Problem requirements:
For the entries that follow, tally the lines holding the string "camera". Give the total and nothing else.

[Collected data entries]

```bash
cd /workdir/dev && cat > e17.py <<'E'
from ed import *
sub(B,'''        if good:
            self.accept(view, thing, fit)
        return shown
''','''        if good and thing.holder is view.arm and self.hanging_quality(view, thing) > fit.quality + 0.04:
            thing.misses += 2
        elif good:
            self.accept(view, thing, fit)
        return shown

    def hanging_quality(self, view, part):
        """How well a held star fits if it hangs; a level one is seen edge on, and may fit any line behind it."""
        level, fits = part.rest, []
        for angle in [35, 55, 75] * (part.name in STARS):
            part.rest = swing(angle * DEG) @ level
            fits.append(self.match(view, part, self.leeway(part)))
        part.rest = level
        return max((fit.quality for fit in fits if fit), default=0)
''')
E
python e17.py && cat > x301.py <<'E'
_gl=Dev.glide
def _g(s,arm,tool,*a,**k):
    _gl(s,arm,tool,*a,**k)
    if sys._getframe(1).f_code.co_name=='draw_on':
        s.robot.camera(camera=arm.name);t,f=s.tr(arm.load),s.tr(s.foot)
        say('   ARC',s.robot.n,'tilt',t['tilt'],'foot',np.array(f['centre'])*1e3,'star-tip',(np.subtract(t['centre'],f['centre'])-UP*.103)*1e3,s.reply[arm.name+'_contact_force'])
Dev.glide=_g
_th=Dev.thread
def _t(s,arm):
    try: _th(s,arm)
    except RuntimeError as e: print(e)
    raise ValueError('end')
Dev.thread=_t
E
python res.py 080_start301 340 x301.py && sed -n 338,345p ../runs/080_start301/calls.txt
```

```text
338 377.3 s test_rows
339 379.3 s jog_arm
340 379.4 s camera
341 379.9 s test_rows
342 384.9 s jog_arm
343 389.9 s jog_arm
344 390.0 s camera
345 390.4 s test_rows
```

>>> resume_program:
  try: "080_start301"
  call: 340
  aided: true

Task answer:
3